In order for the page to populate with an actual dynamic template, I had to do this via function.php. Basically, you create one page the way you want it, then export it as HTML and then cut and paste it in your function. It will then pre-populate new posts with the blocks you want.

Advanced Custom Fields Integration

I had a bunch of choices on how to implement custom fields. Normally, when I build a website for a client, I lock down the editor and then give them a bunch of custom fields to populate. This way I separate the design of the site from the content. The client can update the content as much as they want without affecting the site design. Because traditional PHP page templates are no longer used, I had to re-think this. I did have the option of creating fields in the post and then using custom PHP short codes to display the data in the block theme. OR, use the Advanced Custom Fields Block functionality and create custom blocks. After playing around with both options, I opted to create custom blocks with ACF. This will allow the client access to the editor, but what they can change in a block is limited to how I design it. So, it’s kind of a trade off, but all things considered, the best option.

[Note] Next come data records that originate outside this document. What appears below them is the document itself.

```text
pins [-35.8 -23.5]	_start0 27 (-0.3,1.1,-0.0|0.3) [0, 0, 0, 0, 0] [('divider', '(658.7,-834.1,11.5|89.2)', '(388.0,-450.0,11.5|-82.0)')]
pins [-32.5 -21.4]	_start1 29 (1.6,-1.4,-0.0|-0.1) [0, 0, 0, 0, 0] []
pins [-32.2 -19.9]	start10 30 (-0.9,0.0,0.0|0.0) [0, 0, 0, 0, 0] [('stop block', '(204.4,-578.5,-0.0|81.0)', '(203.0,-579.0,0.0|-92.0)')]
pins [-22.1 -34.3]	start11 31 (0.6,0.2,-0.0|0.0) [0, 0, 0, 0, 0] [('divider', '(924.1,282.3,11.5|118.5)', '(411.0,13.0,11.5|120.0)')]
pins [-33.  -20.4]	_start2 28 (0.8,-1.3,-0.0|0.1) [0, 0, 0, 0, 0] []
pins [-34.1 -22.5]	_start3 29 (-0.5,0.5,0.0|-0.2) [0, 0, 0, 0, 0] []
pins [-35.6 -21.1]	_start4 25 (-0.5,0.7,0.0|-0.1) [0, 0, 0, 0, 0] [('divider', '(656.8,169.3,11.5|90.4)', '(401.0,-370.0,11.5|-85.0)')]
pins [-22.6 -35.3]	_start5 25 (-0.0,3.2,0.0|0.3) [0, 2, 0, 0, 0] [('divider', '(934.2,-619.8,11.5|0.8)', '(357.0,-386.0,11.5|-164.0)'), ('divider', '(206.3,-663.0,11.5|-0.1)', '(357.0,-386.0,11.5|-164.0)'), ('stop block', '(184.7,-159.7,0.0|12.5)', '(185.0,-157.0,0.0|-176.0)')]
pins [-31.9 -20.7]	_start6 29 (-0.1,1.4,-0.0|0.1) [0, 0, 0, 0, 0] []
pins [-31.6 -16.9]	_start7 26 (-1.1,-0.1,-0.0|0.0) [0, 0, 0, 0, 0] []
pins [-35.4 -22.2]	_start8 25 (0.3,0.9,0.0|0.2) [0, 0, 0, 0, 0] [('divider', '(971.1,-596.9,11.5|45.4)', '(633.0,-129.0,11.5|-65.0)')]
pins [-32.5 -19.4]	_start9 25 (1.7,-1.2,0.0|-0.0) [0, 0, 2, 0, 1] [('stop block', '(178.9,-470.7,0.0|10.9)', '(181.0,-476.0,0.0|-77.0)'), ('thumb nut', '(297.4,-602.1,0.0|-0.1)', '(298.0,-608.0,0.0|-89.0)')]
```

This is an example of a custom ACF block that renders out as a callout box. The beauty of this, is I can use it again on other projects!

And here’s what it looks like rendered:

I even added features for styling for use on other projects.

Headers and Footers Difficult to Make Full width

I had a problem trying to make headers and footers full width and no matter what I tried there was always a border around. After hours of messing around, I found out that the group background color needed to be changed to fill in the outside box.

Was it worth it?

At the end of the day was it worth it? It took me many hours (probably 40) to rebuild my entire site in a block theme and re-coding all the components as ACF blocks. It remains to be seen if this will help my SEO, but as far as page speed, it made a huge improvement. I went from a 63/100 to a 93/100 in lighthouse’s performance measure.

I still have some issues to work out, but overall a huge improvement on Lighthouse.